Officer Baker’s reconstructed journey began at the first shot, but he testified that the real journey had actually begun at the final shot, five to eight seconds later. Baker recalled that in the two reconstructions, “we walked” and then “we kind of run”, but several witnesses, and the Malcolm Couch news film, show that he ran quickly into and through the building.
The Secret Service agent representing the “assassin” appears to have set off without ejecting the final bullet shell, which would have added a minimum of 2.3 seconds, and without squeezing out of the narrow “sniper’s nest”. He did not take the time to hide the rifle under several heavy boxes, but merely “placed the rifle on the floor.”
Roffman also points out that the timing question is not the only aspect of the lunchroom encounter that exonerates Oswald. Baker’s location when he spotted Oswald in the vestibule shows that Oswald could only plausibly have entered the vestibule from the direction of the offices, not the stairway. In other words, the alleged assassin had been on the first floor, not the sixth.
I know, I know – Roffman is a “buff”, maybe even a “conspiracist”, and his book is full of “factoids”. I’d advise anyone who isn’t put off by these childish insults to read Presumed Guilty and decide for yourself how reliable it is.
Incidentally, to find out what the word “buff” really means, check out Roffman’s photography books!
‘Presumed Guilty’ is an excellent book and it’s totally free to read online. I highly recommend
Very interesting story and again we must remember that whether Oswald fired or not is not the be all and end all of conspiratorial theories. Even as a shooter there may be more to the picture than him acting alone.
What is interesting to me is that Allman seemed certain the shots came from the TSBD but still wanted to enter to make a phone call. If it was me I’d be pointing up to the window like the workers on the fifth floor and very hesitant to enter a building potentially harboring guns and assassins.
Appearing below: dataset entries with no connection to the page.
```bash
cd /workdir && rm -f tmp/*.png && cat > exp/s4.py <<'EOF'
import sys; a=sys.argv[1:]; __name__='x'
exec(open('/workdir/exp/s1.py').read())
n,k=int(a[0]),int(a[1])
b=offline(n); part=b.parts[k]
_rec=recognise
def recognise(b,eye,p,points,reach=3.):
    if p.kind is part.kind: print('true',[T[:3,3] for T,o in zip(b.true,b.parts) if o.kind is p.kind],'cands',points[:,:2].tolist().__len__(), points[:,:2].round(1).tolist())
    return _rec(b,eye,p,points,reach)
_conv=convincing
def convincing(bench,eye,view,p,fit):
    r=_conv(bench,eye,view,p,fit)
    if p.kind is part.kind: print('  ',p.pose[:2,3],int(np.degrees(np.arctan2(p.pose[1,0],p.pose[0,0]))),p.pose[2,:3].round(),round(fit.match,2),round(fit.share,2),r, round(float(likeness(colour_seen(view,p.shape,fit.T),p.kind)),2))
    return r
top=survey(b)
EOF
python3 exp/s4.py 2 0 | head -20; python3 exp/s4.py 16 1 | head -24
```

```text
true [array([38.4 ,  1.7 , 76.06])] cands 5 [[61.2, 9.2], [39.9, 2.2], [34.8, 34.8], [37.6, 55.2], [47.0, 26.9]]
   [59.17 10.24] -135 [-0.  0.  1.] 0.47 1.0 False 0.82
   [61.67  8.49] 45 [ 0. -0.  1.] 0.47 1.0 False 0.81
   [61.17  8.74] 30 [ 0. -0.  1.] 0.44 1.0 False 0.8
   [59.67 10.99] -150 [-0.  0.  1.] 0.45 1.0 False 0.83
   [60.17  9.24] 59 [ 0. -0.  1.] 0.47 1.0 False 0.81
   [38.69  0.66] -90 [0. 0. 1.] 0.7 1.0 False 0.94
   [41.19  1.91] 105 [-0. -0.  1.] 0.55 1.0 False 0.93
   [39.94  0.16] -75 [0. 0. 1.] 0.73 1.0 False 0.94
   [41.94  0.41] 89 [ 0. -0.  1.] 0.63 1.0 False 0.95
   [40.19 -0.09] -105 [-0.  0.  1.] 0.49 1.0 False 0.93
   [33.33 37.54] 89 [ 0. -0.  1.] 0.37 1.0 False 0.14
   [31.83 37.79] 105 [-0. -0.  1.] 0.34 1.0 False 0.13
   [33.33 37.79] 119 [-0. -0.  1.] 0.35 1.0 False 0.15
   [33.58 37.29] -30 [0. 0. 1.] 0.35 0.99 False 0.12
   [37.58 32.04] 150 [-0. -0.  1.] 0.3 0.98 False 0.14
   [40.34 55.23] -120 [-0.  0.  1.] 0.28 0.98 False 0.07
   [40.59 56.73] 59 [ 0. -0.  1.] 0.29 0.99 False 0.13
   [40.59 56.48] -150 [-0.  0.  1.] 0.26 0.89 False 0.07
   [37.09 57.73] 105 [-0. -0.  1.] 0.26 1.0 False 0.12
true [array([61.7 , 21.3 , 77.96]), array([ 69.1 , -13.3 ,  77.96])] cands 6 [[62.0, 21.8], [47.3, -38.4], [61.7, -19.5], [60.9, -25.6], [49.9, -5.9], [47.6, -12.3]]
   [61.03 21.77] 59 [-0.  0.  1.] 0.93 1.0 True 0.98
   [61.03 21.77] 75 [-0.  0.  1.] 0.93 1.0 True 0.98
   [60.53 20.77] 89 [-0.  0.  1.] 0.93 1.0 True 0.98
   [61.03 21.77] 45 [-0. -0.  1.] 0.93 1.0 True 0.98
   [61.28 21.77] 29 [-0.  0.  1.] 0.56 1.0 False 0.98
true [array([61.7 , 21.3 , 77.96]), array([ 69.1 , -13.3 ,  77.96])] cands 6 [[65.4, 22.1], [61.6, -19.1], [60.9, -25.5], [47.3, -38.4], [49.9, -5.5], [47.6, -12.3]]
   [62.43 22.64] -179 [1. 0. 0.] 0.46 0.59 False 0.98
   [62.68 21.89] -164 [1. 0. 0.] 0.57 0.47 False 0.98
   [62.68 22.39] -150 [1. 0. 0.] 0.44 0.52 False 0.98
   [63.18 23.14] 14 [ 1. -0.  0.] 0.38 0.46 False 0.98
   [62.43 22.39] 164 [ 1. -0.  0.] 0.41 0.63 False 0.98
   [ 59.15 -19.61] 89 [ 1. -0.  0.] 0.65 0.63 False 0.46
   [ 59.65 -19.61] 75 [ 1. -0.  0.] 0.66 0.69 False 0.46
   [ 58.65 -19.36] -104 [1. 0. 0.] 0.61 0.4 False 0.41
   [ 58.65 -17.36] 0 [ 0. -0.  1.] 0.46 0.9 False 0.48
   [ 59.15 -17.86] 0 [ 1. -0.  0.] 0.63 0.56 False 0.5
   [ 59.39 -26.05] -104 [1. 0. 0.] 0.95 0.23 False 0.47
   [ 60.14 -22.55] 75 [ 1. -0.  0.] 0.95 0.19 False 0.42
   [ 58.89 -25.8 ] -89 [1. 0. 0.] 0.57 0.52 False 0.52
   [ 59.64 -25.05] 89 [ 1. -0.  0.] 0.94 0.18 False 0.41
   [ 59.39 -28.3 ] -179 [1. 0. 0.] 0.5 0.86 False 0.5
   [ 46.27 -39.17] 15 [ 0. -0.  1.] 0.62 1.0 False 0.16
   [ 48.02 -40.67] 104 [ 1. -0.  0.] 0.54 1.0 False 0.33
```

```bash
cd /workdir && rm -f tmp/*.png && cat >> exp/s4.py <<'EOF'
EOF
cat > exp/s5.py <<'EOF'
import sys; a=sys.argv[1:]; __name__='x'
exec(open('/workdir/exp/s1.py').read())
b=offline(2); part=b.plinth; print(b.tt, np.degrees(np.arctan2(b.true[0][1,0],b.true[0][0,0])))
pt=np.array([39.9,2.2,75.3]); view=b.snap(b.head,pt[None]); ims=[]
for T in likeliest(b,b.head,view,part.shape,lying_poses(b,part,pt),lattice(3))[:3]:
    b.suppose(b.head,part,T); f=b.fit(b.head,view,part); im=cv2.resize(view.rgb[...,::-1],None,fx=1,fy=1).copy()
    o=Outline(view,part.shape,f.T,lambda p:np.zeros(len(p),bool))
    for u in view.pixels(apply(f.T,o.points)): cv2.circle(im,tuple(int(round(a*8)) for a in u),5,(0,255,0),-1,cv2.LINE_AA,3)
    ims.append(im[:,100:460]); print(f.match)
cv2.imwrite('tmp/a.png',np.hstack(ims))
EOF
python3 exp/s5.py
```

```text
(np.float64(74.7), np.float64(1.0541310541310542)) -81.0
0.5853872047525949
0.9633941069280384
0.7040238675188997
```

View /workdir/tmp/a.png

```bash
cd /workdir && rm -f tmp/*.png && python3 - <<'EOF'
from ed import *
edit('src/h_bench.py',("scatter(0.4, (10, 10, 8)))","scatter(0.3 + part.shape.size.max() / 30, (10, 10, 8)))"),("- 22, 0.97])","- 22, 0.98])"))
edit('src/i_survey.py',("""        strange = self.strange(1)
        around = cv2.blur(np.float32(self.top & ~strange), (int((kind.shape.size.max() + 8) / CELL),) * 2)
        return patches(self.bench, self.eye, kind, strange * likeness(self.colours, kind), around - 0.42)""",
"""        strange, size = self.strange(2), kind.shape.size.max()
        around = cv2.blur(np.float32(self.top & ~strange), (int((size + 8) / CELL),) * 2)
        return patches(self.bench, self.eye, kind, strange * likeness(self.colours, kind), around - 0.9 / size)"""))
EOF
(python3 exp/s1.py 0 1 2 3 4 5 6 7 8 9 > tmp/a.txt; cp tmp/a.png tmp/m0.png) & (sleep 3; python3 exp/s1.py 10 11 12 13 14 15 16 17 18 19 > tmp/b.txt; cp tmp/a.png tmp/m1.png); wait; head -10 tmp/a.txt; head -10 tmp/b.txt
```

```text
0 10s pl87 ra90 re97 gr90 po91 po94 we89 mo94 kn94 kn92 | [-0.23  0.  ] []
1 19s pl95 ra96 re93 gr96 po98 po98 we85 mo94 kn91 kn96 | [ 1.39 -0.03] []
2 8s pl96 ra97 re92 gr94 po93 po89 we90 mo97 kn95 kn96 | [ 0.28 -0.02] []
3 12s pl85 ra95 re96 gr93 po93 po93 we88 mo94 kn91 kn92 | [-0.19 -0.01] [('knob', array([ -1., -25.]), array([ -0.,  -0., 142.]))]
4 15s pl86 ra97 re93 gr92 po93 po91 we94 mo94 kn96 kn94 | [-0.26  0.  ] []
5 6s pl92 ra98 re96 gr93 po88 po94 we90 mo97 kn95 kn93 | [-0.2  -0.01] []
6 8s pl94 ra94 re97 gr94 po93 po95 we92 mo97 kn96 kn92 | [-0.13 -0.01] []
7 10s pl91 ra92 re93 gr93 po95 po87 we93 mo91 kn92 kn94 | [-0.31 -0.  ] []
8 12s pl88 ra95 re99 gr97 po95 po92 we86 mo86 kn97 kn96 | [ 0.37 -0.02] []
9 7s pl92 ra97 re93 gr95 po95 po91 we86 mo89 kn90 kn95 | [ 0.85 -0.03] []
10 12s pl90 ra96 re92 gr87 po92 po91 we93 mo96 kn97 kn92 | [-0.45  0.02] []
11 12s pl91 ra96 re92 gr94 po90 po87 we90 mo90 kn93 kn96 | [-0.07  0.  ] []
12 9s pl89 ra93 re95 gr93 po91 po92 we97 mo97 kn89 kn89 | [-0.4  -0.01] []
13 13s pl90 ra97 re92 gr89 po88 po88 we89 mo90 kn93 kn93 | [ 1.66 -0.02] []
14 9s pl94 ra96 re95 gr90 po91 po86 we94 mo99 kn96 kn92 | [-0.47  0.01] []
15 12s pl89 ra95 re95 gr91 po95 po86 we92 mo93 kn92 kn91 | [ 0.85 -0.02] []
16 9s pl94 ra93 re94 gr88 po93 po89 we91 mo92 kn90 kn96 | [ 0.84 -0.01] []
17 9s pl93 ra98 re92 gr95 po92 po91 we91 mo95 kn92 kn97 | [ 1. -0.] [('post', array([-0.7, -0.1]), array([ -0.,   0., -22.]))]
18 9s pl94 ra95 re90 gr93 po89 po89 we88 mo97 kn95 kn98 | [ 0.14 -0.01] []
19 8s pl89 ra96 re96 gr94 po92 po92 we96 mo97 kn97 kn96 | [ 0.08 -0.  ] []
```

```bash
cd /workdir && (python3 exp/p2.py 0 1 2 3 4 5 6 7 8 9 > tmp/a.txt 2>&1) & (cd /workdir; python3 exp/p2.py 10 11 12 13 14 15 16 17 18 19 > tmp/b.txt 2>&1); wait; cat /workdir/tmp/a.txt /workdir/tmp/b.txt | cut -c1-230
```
As for Oswald, whether he was a shooter or not he would probably appear fairly calm. Assuming he was a shooter it’s his only means of escape: to appear calm as anything else would be incriminating.
“What is interesting to me is that Allman seemed certain the shots came from the TSBD but still wanted to enter to make a phone call.”
Good point. It’s interesting how there were supposedly so many witnesses who heard shots from TSBD yet most people ran to the railroad tracks after the shooting stopped and the Police didn’t search the Sixth floor or secure the Book Depository building until 30-40 minutes later.
Even Harold Norman and Bonnie Rae Williams, who were on the Fifth floor at the time of the shooting and claimed to have heard shots fired above them, followed the crowd to the railroad tracks and didn’t do anything after the shooting that suggests they thought there was a shooter in the building.